Bhutto had also gone a bit too far by getting his opponents physically abused. A case in point was JI candidate, if I remember correctly from Larkana, Maulana Jan Muhammad Abbasi who was physically manhandled by PPP goons with or without orders from Bhutto. The entire state machinery was being blatantly used by Bhutto and his coteries. Bhutto’s choice of candidates in 1977 was diametrically opposed to what he had in 1970.
His preferences had shifted from a middleclass and educated lot to upper-class feudal lords or barely literate land owners. For example, from Malir the MPA candidate was Abdul Qayyum Jokhio who had no clue about politics, or anything else for that matter. As the elections approached in March ’77, the campaigns reached a crescendo with miles-long processions and rallies from both sides. If PNA leaders were on roads addressing their supporters for 10 hours, Bhutto would do it for 20 hours.
Having said all this, it was clear that Bhutto would win the elections, albeit with a lesser majority.
The Election Day on March 7 was hectic, the night even more so. In our two-room dwelling, one room was full of people watching tv till the next morning. There was jubilation on our side but gloom on the other. The PPP had won with a landslide of 155 seats out of 200, not awaited by our own workers. The PNA had won only 36 seats much lesser than anybody expected. The very next day, the PNA leadership refused to accept the results, blaming it on rigging and huge electoral fraud. They also announced the boycott of the provincial assembly elections to be held on March 10.
Initially there was calm, the March 10 election went ahead with no participation from the PNA. By the third week of March, it was all out war against the Bhutto government. Demonstrations had engulfed Karachi and then spread all over the country. The PNA workers became increasingly violent and the government reaction was in equal measure, if not worse. In Liaquatabad one of my distant uncle’s shop was named Peoples Glass House; a PNA mob burned it and my uncle ran for his life. His neighbour whose name was Allah Banda was an active member of the PPP. His woodwork shop was burned and he was lynched.
Our shop remained closed for many days because there was around 20 kilometres distance from home to work and public transport was hardly plying. It was becoming difficult to survive on meagre savings. After many days, we went from Malir to Liaquatabad but could not open the shop; on our way back we had to walk for more than ten kilometres, etched in the memory are burned houses, shops, buildings, banks, vehicles and a complete look of destruction in Karachi. At night, the PNA workers started saying azans from rooftops, it was as if a natural calamity was upon us.

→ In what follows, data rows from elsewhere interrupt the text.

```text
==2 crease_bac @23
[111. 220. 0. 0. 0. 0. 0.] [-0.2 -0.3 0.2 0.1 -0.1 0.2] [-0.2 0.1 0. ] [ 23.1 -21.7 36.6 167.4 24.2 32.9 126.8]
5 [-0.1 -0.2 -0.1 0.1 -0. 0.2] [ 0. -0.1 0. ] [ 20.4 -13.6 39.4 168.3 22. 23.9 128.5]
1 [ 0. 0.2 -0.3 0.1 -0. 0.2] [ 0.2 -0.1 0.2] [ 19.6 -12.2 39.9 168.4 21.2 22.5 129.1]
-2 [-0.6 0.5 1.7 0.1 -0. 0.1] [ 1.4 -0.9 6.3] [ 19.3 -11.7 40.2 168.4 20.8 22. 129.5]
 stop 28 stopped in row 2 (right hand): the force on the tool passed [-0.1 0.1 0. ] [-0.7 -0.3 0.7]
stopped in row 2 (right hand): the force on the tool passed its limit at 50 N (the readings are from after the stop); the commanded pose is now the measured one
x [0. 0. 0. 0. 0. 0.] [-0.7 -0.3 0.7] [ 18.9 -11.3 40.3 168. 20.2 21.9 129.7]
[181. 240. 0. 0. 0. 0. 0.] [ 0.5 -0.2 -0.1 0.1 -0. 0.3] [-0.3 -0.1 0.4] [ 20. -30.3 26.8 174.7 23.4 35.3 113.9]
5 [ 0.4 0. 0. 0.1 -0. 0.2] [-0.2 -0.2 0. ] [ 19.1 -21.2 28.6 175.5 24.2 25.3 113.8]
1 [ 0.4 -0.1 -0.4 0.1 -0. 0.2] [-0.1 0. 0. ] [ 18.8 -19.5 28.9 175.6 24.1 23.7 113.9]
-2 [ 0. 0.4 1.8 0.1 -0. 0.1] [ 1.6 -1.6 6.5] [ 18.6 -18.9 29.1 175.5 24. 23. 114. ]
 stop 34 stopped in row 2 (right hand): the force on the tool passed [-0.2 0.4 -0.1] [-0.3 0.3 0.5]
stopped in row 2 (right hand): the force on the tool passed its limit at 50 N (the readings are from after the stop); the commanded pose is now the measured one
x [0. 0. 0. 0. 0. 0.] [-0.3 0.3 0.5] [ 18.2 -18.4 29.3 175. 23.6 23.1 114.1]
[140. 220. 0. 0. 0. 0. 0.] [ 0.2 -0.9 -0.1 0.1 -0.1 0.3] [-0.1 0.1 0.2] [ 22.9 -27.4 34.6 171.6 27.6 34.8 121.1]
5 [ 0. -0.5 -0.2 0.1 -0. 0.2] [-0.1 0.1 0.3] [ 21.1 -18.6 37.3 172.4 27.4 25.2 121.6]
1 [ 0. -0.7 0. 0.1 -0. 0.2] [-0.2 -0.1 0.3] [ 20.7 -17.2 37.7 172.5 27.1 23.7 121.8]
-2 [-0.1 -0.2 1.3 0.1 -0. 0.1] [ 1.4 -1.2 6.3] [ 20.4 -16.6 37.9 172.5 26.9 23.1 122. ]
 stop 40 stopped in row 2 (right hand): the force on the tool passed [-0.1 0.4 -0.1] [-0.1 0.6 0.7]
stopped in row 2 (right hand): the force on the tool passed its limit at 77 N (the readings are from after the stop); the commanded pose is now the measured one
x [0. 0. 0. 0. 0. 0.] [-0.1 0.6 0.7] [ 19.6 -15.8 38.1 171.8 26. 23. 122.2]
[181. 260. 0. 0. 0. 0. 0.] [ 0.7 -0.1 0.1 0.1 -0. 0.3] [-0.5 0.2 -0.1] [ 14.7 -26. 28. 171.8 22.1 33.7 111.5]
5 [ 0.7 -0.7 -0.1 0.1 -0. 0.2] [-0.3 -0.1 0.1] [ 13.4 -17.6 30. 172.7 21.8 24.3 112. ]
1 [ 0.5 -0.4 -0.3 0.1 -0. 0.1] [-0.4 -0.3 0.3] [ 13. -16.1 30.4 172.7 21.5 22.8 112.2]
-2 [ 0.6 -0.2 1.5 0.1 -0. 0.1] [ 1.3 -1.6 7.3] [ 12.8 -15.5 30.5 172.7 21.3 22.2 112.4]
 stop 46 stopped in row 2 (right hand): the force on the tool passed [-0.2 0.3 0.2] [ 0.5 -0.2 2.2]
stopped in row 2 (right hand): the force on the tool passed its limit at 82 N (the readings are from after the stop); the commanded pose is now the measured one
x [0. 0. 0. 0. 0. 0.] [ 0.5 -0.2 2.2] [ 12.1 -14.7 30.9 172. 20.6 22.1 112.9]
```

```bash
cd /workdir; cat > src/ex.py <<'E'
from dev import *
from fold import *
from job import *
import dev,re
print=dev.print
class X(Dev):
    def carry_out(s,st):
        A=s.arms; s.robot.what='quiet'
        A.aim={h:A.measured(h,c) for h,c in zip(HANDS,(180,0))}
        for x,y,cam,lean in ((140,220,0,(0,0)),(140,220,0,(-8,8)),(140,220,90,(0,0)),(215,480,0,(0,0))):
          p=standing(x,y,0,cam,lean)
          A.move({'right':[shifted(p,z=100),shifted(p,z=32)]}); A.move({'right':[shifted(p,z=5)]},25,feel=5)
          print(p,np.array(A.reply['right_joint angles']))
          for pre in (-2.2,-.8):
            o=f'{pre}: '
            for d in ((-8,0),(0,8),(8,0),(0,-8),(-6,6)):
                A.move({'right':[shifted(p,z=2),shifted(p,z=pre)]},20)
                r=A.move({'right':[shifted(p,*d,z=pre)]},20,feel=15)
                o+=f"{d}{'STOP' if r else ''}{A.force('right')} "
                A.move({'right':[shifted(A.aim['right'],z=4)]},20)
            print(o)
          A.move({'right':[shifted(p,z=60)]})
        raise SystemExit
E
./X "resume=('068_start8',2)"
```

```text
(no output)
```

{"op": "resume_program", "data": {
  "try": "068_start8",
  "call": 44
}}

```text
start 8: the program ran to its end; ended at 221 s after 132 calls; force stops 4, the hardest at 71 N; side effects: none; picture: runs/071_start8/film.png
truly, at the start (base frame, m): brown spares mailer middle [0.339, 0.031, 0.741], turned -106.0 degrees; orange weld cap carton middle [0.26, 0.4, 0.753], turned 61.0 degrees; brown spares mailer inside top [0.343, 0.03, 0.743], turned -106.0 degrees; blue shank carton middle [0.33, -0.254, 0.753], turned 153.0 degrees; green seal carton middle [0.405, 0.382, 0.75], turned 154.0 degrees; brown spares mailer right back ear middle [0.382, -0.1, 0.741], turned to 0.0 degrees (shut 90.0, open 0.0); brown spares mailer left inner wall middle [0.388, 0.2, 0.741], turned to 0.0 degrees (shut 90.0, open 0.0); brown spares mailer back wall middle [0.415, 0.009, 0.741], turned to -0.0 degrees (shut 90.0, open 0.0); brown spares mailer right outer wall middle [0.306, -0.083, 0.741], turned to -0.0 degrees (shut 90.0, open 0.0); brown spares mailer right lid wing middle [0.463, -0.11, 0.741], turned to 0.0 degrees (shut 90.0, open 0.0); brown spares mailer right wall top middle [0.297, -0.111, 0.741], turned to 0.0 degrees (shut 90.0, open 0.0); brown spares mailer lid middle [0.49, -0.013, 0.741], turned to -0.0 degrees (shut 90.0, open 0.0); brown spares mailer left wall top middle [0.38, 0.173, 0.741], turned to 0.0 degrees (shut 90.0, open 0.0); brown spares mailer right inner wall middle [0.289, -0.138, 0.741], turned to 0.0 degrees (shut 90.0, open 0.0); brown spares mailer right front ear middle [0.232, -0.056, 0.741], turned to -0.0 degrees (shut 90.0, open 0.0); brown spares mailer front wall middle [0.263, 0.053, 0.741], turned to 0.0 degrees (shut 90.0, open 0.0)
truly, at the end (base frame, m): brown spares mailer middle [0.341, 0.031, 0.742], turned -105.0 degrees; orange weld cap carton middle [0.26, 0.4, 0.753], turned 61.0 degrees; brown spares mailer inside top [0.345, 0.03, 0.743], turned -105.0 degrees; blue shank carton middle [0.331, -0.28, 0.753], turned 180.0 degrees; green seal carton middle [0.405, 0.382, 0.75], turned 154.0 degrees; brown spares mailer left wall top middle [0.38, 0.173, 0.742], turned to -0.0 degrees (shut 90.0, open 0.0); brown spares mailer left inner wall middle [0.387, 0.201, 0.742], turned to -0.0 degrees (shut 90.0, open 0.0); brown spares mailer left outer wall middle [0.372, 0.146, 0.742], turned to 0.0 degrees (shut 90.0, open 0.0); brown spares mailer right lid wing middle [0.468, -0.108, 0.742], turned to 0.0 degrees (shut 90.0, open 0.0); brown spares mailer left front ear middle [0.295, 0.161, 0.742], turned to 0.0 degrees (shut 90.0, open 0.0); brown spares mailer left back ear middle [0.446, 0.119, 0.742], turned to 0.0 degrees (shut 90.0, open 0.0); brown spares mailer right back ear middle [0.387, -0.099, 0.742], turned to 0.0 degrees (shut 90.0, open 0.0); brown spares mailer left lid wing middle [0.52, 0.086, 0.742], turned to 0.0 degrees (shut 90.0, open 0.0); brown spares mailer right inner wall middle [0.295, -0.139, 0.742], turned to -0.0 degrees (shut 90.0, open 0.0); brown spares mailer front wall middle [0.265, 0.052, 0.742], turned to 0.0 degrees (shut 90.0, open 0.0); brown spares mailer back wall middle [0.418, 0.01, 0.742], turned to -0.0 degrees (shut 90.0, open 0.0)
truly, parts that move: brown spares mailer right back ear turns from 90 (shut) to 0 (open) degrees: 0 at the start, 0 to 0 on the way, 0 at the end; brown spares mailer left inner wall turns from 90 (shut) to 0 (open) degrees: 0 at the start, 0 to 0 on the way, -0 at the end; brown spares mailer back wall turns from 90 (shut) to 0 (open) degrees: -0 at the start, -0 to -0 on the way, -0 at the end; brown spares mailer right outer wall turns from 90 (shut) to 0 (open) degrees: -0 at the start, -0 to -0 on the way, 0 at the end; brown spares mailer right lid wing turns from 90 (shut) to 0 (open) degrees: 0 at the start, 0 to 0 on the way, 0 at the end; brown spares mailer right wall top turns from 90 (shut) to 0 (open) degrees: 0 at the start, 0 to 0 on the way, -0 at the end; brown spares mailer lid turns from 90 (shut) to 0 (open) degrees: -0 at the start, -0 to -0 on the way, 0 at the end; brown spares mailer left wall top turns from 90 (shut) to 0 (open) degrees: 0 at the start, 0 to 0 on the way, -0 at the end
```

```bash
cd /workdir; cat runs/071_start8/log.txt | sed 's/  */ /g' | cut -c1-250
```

Then the rumour came that our home was to be attacked for we were PPP supporters living amidst PNA followers. I remember my father and his friends gathering knives and metal rods to defend ourselves against any possible attack. Luckily, Malir was different from Liaquatabad which was mostly PNA dominated Urdu-speaking so-called mohajir population; whereas Malir had a lot of Sindhi and Kutchhi population that was pro-PPP. For many nights, we and our Sindhi friends kept a vigil to protect us and we were spared. My school year was ending and for two months there had not been any classes.
Then, the Sindh government announced that all school pupils would be promoted to the next grade without exams. I was in grade eight and got promoted to the ninth without any assessment. That was the only time in my educational career that I was promoted without an exam.
As March ’77 ended, it became clear that ultra-right would benefit, and it did. The biggest losers were the leftist, secularists, socialist, and communists who, still by the end of March 77, expected something positive to come out if Bhutto was replaced. What happened in the next three months deserves another article that will appear on the 40th anniversary of the coup in July.